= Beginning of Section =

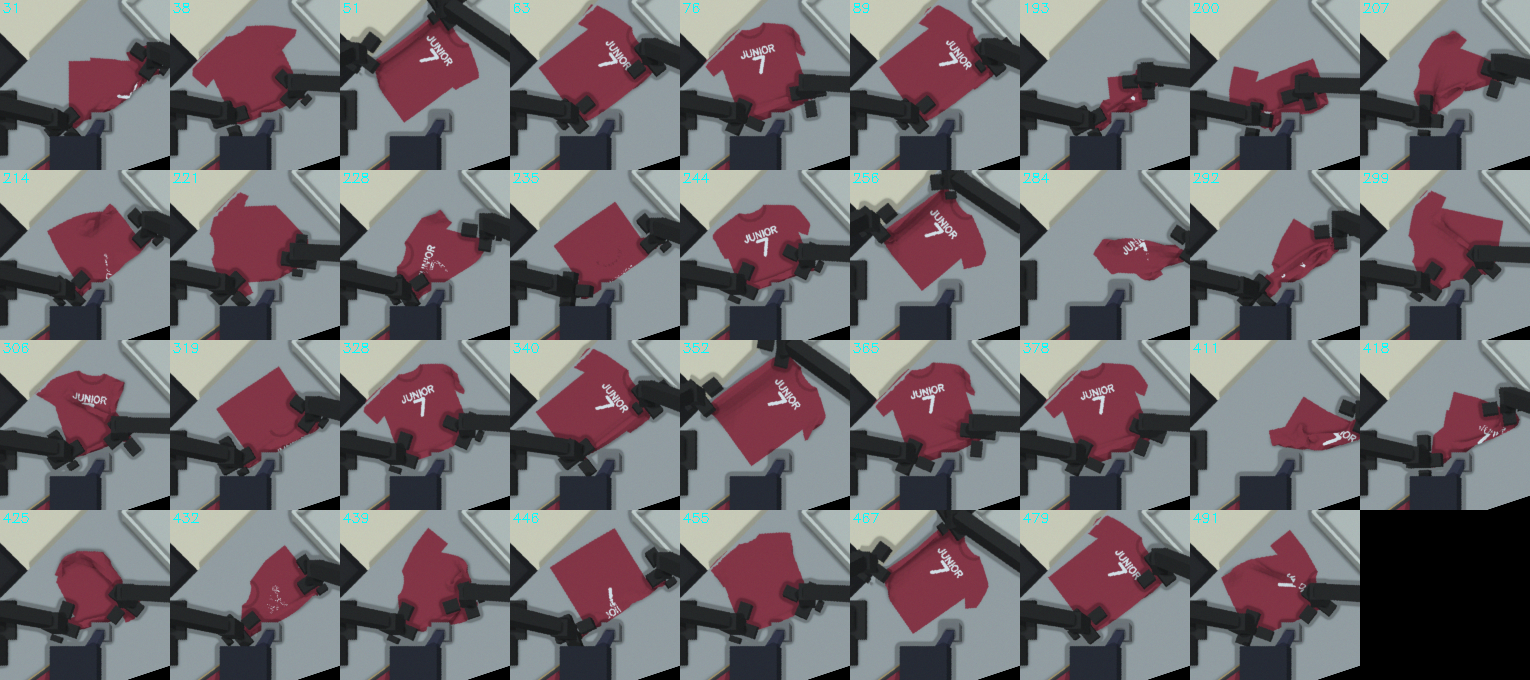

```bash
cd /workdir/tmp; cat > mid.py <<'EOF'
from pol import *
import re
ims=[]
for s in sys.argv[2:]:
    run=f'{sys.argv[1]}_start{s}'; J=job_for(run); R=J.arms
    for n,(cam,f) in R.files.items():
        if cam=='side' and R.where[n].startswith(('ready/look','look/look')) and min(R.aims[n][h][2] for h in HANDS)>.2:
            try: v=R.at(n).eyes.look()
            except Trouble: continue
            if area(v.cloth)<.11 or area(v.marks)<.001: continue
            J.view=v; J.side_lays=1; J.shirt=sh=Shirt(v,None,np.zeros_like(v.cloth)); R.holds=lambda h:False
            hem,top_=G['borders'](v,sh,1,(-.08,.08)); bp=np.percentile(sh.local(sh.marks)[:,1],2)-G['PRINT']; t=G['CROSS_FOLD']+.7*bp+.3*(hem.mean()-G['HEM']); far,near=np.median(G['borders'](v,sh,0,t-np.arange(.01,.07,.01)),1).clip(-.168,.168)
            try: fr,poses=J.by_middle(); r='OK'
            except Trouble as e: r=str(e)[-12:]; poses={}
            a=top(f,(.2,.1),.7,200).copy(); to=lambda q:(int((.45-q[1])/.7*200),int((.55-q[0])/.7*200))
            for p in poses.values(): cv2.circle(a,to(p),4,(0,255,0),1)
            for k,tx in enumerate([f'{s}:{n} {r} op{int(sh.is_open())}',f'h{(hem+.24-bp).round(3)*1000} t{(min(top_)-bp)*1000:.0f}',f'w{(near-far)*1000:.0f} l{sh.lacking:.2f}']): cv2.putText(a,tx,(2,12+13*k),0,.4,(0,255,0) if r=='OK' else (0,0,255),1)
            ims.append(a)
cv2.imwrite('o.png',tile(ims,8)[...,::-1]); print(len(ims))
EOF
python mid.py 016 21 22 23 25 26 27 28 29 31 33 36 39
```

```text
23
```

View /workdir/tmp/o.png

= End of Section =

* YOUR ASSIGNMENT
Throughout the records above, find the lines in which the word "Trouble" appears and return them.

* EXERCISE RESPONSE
            except Trouble: continue
            except Trouble as e: r=str(e)[-12:]; poses={}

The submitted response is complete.